In the epistemology of the Claire DeWitt books, logic and deduction will not, by themselves, lead you to the truth. In a conversation that occurs in The Infinite Blacktop, Claire tries to explain this to an operative of a traditional private-eye firm, a firm with the motto: “Facts are king.” Claire leads him in a meditative exercise, placing her hand on his belly:
“You know something here,” I said. “Where your nadis cross at your spine. Where your kundalini sleeps. You know something here . . . There is a snake coiled at the base of your spine,” I whispered to Christopher, dragging my hand, the warmth I now shared with him, the pieces of him it carried, down to his lower belly. “And there is nothing that snake doesn’t know. You just have to let it speak.”
Claire’s approach to knowledge is more expansive than the Western rationality that reigns over traditional English-language detective fiction, and it includes ways of knowing that are much older than C. Auguste Dupin, older than science, older than the Age of Enlightenment, and probably older than language itself. In an interview, Gran remarked that “the linguistic and historic link between mystic and mystery is not to be underestimated.”
But the core belief of the Silletian school of detection, the core belief that guides Claire DeWitt, is not mysticism exactly, but rather the simple and dangerous idea that truth is a sacred thing. To obtain it requires great sacrifice. To speak it makes one unpopular. But the truth is worth it. It is the only real meaning we’re going to find on our long journey through guaranteed heartbreak. The truth is our most important obligation to each other.
Those ideas feel more necessary than ever in a world that is now, we are told, “post-truth.” A world where basic, verifiable facts are contested or ignored by those in power and large swaths of the population.

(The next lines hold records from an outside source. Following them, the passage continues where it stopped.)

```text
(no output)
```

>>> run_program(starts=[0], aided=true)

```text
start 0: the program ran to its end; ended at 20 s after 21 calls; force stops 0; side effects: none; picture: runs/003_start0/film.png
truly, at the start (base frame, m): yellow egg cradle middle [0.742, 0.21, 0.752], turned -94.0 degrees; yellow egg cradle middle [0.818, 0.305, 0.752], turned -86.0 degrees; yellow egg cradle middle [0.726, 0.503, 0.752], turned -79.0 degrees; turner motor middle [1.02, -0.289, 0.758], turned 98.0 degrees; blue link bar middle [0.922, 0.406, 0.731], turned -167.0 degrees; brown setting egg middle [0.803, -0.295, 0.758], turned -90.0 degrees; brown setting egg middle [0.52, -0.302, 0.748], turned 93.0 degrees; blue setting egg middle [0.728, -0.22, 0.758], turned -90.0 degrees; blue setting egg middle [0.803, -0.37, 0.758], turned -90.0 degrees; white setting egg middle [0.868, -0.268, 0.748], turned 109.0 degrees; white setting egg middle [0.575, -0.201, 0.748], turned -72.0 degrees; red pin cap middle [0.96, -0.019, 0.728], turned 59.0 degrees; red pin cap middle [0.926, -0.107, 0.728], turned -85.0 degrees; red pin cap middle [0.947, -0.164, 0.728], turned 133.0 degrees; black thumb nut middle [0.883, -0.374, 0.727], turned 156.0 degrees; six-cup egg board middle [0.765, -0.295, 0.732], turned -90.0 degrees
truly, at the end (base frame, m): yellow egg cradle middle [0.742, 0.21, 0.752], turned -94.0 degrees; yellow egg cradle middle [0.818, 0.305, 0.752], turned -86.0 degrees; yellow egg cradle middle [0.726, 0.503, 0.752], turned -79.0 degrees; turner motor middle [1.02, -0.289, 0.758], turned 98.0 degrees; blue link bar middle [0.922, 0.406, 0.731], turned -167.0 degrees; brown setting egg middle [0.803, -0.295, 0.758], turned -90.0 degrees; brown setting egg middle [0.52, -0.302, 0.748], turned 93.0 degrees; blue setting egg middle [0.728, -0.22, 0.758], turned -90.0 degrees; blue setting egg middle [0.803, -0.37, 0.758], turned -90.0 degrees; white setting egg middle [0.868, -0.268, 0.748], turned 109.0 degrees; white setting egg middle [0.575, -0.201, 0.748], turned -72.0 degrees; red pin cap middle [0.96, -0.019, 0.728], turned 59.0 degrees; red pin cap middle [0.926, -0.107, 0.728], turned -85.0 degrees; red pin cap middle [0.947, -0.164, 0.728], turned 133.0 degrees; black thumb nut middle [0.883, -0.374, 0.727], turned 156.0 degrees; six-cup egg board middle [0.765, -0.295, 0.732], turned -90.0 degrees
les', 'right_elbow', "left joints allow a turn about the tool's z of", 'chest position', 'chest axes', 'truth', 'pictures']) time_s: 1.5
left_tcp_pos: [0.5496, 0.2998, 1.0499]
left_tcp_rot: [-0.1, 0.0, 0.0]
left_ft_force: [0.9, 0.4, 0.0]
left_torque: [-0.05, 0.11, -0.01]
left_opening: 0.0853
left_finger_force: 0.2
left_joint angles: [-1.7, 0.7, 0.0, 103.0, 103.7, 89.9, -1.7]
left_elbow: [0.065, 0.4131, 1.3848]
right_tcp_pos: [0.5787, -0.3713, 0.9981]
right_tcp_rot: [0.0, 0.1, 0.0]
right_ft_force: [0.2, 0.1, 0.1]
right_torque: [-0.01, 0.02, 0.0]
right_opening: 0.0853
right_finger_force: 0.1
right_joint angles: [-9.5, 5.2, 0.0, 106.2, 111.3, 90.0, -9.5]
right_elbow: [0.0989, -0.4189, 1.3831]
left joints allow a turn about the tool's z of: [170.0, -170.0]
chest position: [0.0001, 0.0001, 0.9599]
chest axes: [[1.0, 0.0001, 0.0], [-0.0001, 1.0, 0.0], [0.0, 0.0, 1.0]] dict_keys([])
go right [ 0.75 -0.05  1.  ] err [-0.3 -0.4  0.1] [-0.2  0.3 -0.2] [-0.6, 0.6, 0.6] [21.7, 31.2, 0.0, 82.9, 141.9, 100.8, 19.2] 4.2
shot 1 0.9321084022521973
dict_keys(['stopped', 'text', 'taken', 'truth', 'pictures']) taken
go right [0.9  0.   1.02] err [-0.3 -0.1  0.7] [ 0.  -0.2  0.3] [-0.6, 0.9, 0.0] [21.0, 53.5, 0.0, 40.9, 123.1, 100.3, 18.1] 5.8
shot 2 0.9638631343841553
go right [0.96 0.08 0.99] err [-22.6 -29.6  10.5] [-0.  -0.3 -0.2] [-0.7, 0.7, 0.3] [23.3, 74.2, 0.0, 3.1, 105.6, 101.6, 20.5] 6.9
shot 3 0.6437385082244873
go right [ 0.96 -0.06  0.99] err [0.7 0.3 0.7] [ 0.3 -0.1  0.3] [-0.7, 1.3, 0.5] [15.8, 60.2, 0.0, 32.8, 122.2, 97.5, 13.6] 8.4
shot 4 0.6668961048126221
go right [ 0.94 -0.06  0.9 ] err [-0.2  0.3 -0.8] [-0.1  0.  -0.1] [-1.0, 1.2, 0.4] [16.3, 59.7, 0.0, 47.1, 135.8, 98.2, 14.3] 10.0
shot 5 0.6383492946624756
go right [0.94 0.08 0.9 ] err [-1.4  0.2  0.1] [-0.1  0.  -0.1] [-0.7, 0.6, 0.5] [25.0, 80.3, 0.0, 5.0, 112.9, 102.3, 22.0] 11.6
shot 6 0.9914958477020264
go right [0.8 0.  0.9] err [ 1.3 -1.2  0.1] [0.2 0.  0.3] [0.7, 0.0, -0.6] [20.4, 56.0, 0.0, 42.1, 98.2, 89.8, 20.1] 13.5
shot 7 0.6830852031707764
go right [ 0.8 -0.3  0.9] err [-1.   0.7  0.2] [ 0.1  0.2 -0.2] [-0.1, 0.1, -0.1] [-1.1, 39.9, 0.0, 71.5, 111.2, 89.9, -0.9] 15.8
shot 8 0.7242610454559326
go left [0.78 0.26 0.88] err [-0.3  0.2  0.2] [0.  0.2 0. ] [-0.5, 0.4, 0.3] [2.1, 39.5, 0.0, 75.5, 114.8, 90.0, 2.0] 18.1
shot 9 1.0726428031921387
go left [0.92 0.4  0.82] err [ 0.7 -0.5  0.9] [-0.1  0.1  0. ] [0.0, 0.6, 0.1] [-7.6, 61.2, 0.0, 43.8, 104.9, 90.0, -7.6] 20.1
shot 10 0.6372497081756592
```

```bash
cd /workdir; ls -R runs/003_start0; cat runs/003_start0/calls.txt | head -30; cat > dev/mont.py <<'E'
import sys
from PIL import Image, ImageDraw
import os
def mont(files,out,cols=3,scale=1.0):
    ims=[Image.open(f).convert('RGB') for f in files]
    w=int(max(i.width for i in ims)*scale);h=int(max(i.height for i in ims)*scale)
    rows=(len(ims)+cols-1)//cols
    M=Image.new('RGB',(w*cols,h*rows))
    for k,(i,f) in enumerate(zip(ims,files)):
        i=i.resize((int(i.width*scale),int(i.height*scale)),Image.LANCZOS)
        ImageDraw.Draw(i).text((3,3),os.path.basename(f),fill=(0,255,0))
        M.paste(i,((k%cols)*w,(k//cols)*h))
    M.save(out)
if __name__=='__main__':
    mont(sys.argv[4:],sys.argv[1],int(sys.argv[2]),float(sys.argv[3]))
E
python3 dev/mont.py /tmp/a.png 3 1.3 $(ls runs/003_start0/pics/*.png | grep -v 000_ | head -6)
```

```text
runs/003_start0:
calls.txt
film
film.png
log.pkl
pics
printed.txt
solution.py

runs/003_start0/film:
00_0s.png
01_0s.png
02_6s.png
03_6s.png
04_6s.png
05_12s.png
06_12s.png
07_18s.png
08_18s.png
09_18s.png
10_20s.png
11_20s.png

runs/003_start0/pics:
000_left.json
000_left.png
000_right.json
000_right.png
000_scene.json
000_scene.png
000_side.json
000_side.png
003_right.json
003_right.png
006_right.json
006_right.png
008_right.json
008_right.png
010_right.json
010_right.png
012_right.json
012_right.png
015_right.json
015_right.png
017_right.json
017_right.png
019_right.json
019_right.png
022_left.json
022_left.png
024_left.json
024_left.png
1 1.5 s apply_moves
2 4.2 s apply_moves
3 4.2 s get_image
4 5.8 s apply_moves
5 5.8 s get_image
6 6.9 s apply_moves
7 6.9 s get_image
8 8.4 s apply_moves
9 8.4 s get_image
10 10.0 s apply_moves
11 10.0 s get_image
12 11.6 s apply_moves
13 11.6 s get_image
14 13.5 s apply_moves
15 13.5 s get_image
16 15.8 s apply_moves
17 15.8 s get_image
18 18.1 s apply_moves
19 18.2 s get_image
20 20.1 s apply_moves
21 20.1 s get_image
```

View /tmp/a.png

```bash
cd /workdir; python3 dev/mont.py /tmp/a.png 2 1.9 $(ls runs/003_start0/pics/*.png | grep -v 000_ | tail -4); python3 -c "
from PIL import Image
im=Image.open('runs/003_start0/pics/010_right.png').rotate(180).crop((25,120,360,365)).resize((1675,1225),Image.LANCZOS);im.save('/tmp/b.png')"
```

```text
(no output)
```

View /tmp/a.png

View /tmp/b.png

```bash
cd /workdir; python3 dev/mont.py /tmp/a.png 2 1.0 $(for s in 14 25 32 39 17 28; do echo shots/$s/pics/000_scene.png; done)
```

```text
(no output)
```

A world of sound bites and skim-reading. A world that has determined that deep understanding and authenticity are not particularly good for the bottom line.
Every detective story contains within it a theory of what truth is and how we can grasp it, and therefore every detective story necessarily assumes that truth exists and is worth looking for in the first place. That, in itself, has become a radical proposition.